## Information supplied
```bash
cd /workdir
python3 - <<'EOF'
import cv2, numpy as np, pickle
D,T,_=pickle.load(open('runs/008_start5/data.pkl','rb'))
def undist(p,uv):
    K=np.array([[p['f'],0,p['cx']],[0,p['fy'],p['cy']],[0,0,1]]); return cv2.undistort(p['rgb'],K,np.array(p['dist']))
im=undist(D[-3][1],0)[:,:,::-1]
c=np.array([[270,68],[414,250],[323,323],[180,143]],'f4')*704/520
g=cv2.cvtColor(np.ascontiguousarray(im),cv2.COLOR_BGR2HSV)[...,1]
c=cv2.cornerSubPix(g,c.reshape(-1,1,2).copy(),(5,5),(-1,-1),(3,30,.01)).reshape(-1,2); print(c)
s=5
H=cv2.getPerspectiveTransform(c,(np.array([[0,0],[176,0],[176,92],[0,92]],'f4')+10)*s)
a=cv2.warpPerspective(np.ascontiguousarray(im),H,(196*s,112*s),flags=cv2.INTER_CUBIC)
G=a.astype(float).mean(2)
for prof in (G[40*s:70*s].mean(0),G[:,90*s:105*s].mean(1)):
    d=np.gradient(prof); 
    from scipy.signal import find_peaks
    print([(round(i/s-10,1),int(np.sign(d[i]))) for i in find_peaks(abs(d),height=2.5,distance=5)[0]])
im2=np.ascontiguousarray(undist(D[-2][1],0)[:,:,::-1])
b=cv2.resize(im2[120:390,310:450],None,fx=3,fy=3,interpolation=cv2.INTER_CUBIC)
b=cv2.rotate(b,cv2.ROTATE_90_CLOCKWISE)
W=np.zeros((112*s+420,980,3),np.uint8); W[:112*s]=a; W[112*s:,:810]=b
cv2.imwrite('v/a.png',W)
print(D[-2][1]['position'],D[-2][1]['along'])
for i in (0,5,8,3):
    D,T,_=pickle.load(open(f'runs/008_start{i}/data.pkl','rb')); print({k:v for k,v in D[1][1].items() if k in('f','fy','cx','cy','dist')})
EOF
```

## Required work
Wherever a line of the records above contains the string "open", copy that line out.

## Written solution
D,T,_=pickle.load(open('runs/008_start5/data.pkl','rb'))
    D,T,_=pickle.load(open(f'runs/008_start{i}/data.pkl','rb')); print({k:v for k,v in D[1][1].items() if k in('f','fy','cx','cy','dist')})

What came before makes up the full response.